In contrast, beta exhibited an elevenfold reduction [50]. Monotherapy with either mAb failed to inhibit virus-host cell interactions [43,50]. However, bamlanivimab/etesevimab cocktail therapy has recently been reported to resolve symptoms in a severely ill patient infected with the delta variant [51]. Furthermore, studies testing the efficacy of the Pfizer-BioNTech and Oxford AstraZeneca vaccines against the delta variant relative to alpha revealed only small differences with two-dose regimens; indeed, one dose barely induced nAbs [52,53]. This suggests that greater public emphasis be placed on two-dose vaccinations in susceptible populations for protection against the delta (B.1.617.2) variant [53].

It is important to note that these studies have not yet been formally peer-reviewed and, consequently, are not definitive. Therefore, the results of these preliminary studies should be interpreted with caution because all vaccines did show efficacy, albeit to varying success, and an objective cut-off value for a protective antibody response is currently not known. Furthermore, COVID-19 vaccines elicit antibody production against various, unrelated S protein epitopes, allowing for the possibility of some nAbs retaining neutralizing capacity against the VOCs. Lastly, other components of adaptive host defense, such as T cell-mediated immunity, may constitute important mechanisms unaffected by the VOCs.
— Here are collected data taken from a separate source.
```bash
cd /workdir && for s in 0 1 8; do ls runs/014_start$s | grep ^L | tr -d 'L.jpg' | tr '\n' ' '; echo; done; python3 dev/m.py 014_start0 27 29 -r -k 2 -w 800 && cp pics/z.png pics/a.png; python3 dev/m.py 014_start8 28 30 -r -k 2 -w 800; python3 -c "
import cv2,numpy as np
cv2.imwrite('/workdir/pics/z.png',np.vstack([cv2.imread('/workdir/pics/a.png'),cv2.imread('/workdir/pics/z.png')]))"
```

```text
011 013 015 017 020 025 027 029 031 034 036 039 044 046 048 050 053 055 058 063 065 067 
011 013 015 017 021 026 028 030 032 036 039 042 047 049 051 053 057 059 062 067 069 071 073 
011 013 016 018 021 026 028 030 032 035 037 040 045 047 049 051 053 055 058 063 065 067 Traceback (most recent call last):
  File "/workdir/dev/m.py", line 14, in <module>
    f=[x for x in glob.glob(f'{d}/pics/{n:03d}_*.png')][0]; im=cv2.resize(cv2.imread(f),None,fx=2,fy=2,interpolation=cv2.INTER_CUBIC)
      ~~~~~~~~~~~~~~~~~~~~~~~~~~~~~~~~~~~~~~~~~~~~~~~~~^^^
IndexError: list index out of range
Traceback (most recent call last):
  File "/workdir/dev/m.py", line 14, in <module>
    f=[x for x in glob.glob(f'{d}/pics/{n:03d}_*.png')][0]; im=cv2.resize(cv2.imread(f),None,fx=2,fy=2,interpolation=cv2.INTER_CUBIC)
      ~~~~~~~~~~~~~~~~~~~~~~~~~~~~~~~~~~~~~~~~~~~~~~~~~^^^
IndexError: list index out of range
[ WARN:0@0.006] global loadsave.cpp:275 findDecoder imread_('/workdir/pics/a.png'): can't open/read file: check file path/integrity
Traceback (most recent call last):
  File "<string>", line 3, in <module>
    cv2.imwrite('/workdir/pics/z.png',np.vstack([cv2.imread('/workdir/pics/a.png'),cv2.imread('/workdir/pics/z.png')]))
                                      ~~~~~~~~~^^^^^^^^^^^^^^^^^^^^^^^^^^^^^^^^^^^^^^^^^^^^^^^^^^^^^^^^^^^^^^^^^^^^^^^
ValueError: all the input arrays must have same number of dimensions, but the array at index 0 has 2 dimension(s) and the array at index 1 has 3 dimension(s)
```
Rather encouragingly, concerns underlying variants that could be partially resistant to vaccine-induced antibody responses may exhibit other immune responses that protect against viruses. Of particular interest is T cell-mediated immunity, which targets and eliminates virus-infected cells. Indeed, data are increasingly suggesting that such responses could provide enhanced immunity against COVID-19 despite decreased effectiveness of humoral responses [54,55,56].

While T cells do not prevent infections, they exert a role in clearing them, potentially meaning the difference between a mild or severe infection, and also potentially reducing community transmission [54,56]. Furthermore, T cells could also be more resistant to the genetic drift of emerging variants compared to antibodies [54]. Indeed, T cell responses to coronavirus vaccination or previous infection did not target mutation-susceptible regions of SARS-CoV-2, conferring a type of ‘resistance’ against such mutations [54,56].

While most antibody-based vaccines target the mutation-prone S region, T cells target very stable viral proteins inside infected cells, potentially indicating powerful avenues of vaccination research incorporating targets from multiple proteins into one vaccine.